Pour l’instant, la foule n’encombre pas les avenues plus désertes que jamais. Maryse, qui reste confiante, s’est engagée dans une rue étroite, sombre et longue. Mais à peine a-t-elle fait quelques mètres qu’elle s’arrête, interloquée. Instinctivement, elle s’est plaquée contre le mur d’une vieille maison : elle vient d’apercevoir, à l’autre extrémité, deux grandes ombres qui avancent d’un pas ferme.

— Malheur ! C’est la police. Il manquait plus que ça !… C’est pas le moment de demander sa route !

Maryse a bien reconnu les casquettes. et les bottes de gendarme. Serait-on à sa recherche ? Le locataire du premier aurait-il donné l’alarme ? La fillette ne peut fuir. On la rattraperait bien vite et cela n’arrangerait pas les affaires. Maryse a assez de sang-froid pour ne pas perdre le nord en cette heure critique.

Que faire cependant ? Toutes les portes sont barricadées, à droite comme à gauche. Pas moyen de s’enfoncer dans le moindre couloir pour attendre tranquillement que « ces Messieurs » soient passés. Et pourtant, il faut agir car les pas se rapprochent et le temps presse. Les deux hommes avancent rapidement, sans desserrer les lèvres.

— J’espère qu’ils ne m’ont pas vue et que l’obscurité… Brr !

Maryse n’est pas fière ! Elle a perdu toute assurance et tremble comme un chien mouillé.

Tout près d’elle, l’enfant remarque un petit recoin, sur le même trottoir. C’est providentiel. Il y a là une échoppe de primeurs, au rideau de fer baissé. Et par bonheur, deux caisses superposées sont là tout près, devant la porte ; deux caisses que le marchand utilise sans doute pour étaler ses légumes. C’est un peu juste pour se cacher, mais elle n’a pas le choix.

L’enfant se glisse derrière ce paravent improvisé. Tant bien que mal, elle se ramasse le plus possible pour ne rien laisser dépasser de sa personne. Heureusement, son gilet n’est pas de couleur voyante ! Maryse, qui se fait petite, toute petite, retient avec peine sa respiration accélérée par la frayeur. Si l’on pouvait voir son visage, on y lirait une angoisse indicible !

Les pas se rapprochent… Ils sont là à vingt mètres ! Leurs bottes ferrées martèlent le sol. C’est affolant ! Le cœur de Maryse qui bat très fort va éclater dans sa poitrine.

— Pourvu qu’on ne m’ait pas vue ! Ce serait du beau s’ils me trouvaient là, dans cette posture. Derrière ces caisses, j’ai tout l’air de ce que je ne suis pas : d’une maraudeuse !… Et si mes parents me voyaient !

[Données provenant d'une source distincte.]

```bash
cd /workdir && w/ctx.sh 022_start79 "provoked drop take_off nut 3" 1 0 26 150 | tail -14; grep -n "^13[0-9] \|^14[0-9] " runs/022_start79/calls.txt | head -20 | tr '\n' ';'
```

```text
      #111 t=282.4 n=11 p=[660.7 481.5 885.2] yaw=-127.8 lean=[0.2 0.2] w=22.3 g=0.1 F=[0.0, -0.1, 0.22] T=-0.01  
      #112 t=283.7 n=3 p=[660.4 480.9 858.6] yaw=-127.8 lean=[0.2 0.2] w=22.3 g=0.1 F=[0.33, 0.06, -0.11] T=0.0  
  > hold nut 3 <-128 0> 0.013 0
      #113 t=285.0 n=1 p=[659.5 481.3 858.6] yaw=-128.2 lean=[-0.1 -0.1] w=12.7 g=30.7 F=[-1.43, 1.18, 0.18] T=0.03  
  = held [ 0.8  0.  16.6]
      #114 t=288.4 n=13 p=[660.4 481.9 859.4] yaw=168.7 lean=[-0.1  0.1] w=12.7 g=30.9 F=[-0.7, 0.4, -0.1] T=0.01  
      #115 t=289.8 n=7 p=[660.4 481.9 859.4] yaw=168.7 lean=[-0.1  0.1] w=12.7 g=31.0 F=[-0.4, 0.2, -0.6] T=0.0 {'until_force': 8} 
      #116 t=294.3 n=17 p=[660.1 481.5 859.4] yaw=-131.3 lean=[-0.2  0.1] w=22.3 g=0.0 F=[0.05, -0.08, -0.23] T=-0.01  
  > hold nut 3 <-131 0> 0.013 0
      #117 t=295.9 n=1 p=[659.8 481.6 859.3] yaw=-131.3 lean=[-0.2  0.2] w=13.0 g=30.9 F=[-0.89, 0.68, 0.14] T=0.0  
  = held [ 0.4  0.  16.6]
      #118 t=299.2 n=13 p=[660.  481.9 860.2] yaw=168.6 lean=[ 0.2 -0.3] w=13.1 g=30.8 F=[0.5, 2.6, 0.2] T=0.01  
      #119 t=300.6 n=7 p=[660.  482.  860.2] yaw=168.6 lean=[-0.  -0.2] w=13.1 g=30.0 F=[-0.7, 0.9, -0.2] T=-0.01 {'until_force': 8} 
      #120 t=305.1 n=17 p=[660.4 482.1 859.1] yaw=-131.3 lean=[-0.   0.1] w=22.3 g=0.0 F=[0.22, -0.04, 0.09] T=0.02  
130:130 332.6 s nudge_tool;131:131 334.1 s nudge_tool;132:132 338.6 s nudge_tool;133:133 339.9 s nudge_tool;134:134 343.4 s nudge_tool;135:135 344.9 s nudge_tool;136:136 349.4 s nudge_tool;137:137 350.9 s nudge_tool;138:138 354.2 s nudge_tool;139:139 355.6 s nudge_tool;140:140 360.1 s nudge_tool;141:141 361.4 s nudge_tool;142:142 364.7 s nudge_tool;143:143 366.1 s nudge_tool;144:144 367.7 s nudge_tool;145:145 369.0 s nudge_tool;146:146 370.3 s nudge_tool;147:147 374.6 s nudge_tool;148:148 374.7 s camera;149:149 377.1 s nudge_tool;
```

C’est le moment critique. Les gendarmes sont là tout près, à dix mètres pas plus. Ils échangent quelques paroles à voix basse, sans ralentir leur marche. Maryse se surprend en train de prier, criant à Dieu sa détresse. D’ordinaire, elle n’a que faire de son Créateur, mais pour une fois son intervention lui sera précieuse.

— Seigneur, dit-elle en son cœur, fais qu’on ne me voie pas. Fais qu’on ne me voie pas, je t’en supplie. Si tu me délivres… je te servirai.

C’est presque toujours ainsi. L’homme se souvient de Dieu qaund tout va mal. Alors il a recours à Sa bonté, il ose y croire et supplie le ciel avec forces promesses. Confusément sans doute, Maryse se sent coupable envers ce Seigneur qu’elle invoque juste en cette heure critique, elle qui l’oublie royalement tout le reste du temps.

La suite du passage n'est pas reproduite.